Baule Portrait Mask, Côte d'Ivoire

Atrributed to Owie Kimou (d. 1948) of Kami


Height: 10 ⅞ in (27.5 cm)

Acquired in situ during the first quarter of the 20th century

Thence by descent

Christie's, Paris, Art Africain et Océanien, June 20, 2006, lot 92, consigned by the above

Roland and Edith Flak, Paris, acquired at the above auction

Karl-Ferdinand Schädler Collection, Munich, acquired from the above

Sotheby's, New York, African, Oceanic and Pre-Columbian Art, May 7, 2016, lot 27, consigned by the above

Private Collection, acquired at the above auction

San Francisco, Tribal & Textile Arts Show. Fine art of native cultures, February 9 - 11, 2007

Paris, Galerie Flak, Face à Face. Masques secrets, visages révélés, September 12 - November 3, 2007

New York, African Art at Madison, AOA Tribal Art Fair New York, May 10 - 15, 2011

Tribal & Textile Arts Show. Fine art of native cultures, San Francisco, 2007, p. 64

Comte, H. and Lascault, G., Face à Face, Galerie Flak, Paris, 2007, p. 33

African Art at Madison, AOA Fair, New York, 2011

Flak, J., Formes Pures, Galerie Flak, Paris, 2014

Goy, B., Yaouré. Visages du Sacré, Galerie Eric Hertault, Paris, 2019, p. 5, fig. 3

Zemanek, D., "Pour une quête d'une vue d'ensemble : Karl-Ferdinand Schädler" in Tribal Art Magazine, n° 99, 2021, p. 96, fig. 5

Portrait masks, known as Mblo, are one of the most emblematic forms of Baule sculpture. By comparing the present example with a closely related mask, it can be attributed to the master Baule sculptor Owie Kimou de Kami (d. 1948), one of the few traditional Baule artists whose name has come down to us. One of this artist's masterpieces was previously in the collection of Myron Kunin [1], and featured on the cover and back cover of Susan Vogel's reference work, Baule: African Art, Western Eyes.

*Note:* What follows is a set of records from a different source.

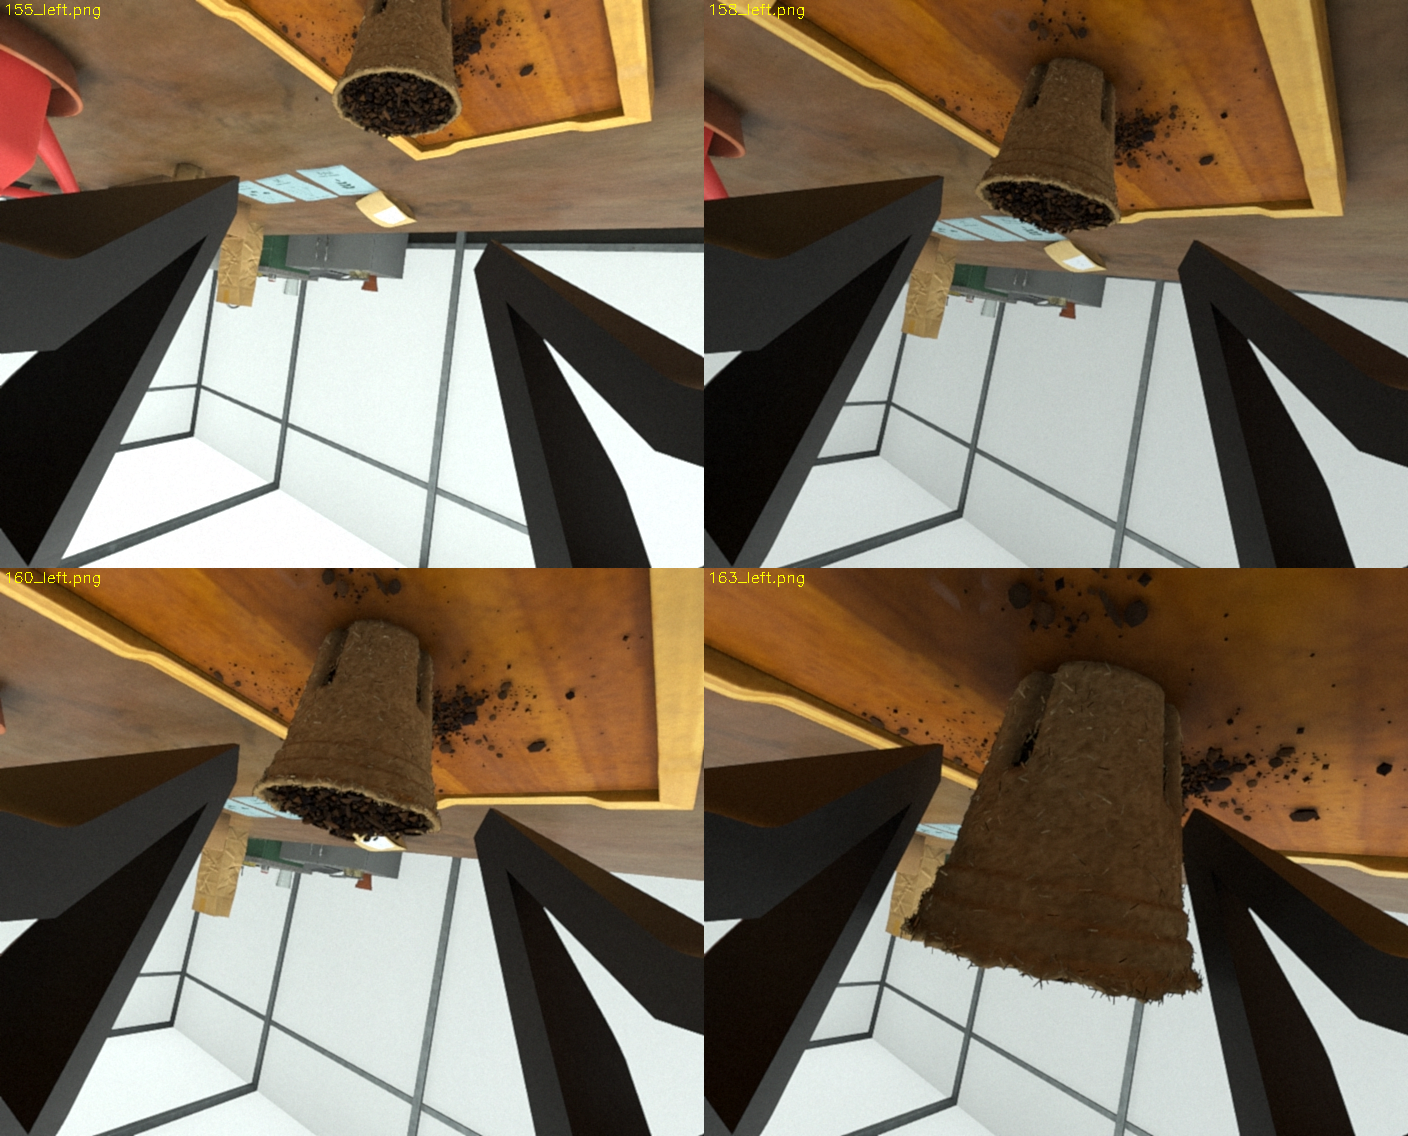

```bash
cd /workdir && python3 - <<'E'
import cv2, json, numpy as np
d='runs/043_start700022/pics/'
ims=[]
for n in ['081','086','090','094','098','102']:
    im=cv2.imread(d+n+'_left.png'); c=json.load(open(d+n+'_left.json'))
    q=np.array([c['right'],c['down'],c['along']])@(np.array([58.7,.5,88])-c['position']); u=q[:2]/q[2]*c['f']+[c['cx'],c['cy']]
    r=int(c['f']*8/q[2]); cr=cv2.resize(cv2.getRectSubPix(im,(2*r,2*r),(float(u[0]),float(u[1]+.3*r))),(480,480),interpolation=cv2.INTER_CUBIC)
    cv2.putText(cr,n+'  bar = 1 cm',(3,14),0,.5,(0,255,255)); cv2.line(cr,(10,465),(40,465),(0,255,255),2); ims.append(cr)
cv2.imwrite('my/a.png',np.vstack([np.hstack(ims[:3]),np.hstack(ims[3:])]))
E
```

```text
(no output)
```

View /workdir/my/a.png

She noted that “Mblo masks […] are one of the oldest of Baule art forms. This refined human face mask, the prototypical Baule object in art collections, is usually a portrait of a particular known individual. […] More than any other kind of mask, Mblo embody the core Baule sculpture style manifested in figures and decorated objects – spoons, combs, pulleys and the like. Lustrous curving surfaces, suggesting clean, healthy, well-fed skin, are set off by delicately textured zones representing coiffures, scarifications, and other ornaments. The idealized faces are introspective, with the high foreheads of intellectual enlightenment and the large downcast eyes of respectful presence in the world. Ornaments above the face […] are chosen for their beauty, and have no iconographic significance; braided beards, and fine scarifications and coiffures, denote personal beauty, refinement, and a desire to give pleasure to others. […] The Mblo portrait mask was the summit of Baule sculpture, the most beautiful art form […].” [2].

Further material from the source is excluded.